‘Political economy’ can be summarized as the social science which analyzes how economics influences politics and how politics influences economics. This study took off in the 70s when it became increasingly evident that, when not interrupted by revolutions or world wars, politics and economy were intertwined.
The impact that economics has on politics is rather straightforward and finds plenty of support in history. When it comes to the U.S. elections, for example, the research contained in ‘Presidential and Congressional Vote-Share Equations’ (2009) shows that over 1916-2006 and 23 observations, there is strong evidence that the economy, specifically GDP growth and inflation, influences the vote share. The infamous ‘It’s the economy, stupid!’ slogan from the 1992 Bill Clinton campaign was anchored in facts.
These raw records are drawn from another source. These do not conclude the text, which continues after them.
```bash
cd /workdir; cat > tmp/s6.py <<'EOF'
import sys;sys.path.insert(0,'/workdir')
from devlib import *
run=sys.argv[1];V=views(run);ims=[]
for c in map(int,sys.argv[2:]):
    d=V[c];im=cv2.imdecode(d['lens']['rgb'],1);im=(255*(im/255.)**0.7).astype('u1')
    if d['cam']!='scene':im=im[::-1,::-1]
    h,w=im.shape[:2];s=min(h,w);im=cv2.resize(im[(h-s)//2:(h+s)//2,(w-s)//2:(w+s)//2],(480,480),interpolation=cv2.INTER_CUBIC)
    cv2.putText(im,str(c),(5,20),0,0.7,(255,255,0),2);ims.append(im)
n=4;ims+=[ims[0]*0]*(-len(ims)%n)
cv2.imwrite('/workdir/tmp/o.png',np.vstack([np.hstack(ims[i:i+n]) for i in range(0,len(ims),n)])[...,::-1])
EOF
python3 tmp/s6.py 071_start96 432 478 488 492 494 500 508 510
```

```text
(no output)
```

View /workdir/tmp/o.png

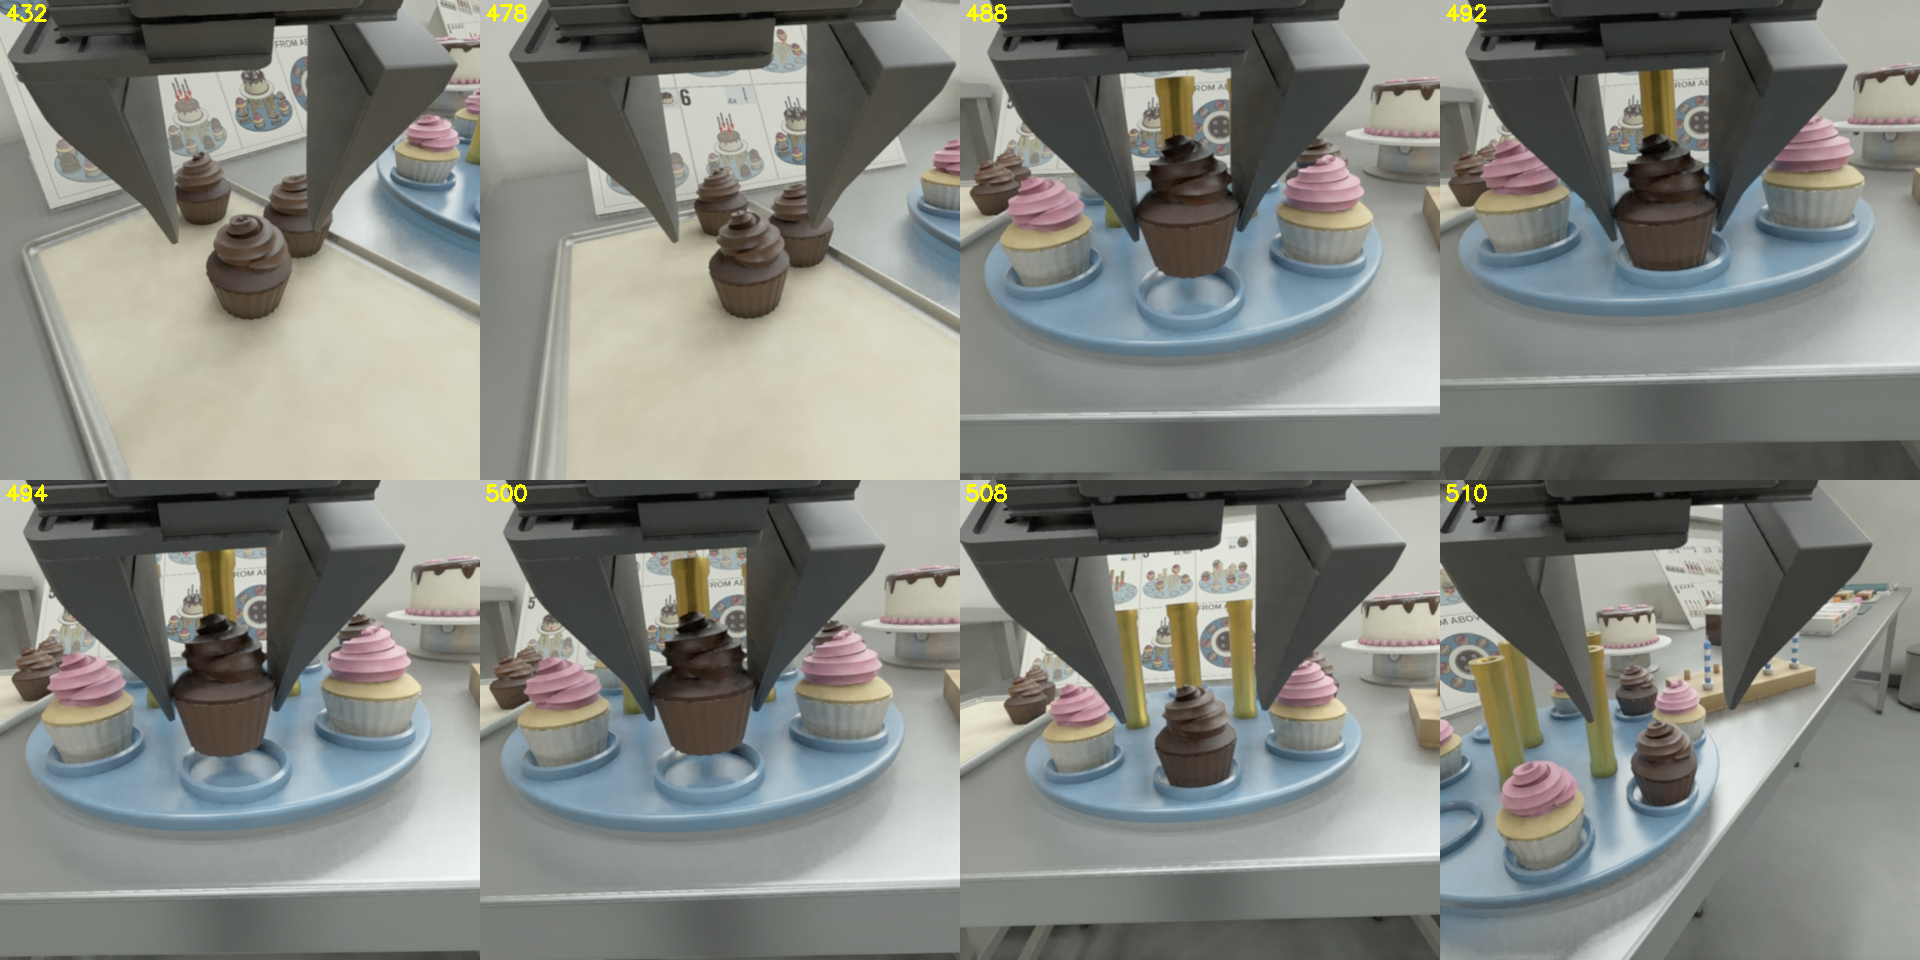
Since economics has an impact on politics, there is a ginormous incentive for politics to influence economics. According to the idea of ‘political business cycles’ brought to mainstream economics by William Nordhaus in 1975, governments manipulate economic drivers to maximize reelection probabilities. However, as outlined in a comprehensive paper summarizing leading research on this topic over decades, there is mixed evidence of such occurrences, at least in advanced industrial economies. This is not to say that governments around the world do not try to influence economic cycles, only that they do not systematically succeed when they do.
The fact that politics does not appear to influence the macro cycle is supported by the following observation: while the degree of political polarization in the U.S. is deemed to be extreme at present, I have yet to see two sets of 2021 economic forecasts that depend upon the outcome of the upcoming elections. This means that the expected impact of the next administration’s fiscal, regulatory and trade policies on post-election macroeconomic trends does not to differ widely whether Mr. Trump or Mr. Biden wins. This does not mean that the election will not have ‘winners’ and ‘losers’ amongst the electorate, but rather that the net impact on the domestic economy appears to be largely independent from the outcome of the elections.
Therefore, once again, pre-election economic trends, as opposed to anticipated post-election economic trends, will play a critical role in influencing the upcoming U.S. elections. Protests, the handling of COVID-19 and the characters of the candidates will play a role too, but, in relative terms, less so, especially in a polarized post-truth world. Whilst interesting and entertaining, books such as ‘The Room Where It Happened’ by John Bolton will certainly not make any difference.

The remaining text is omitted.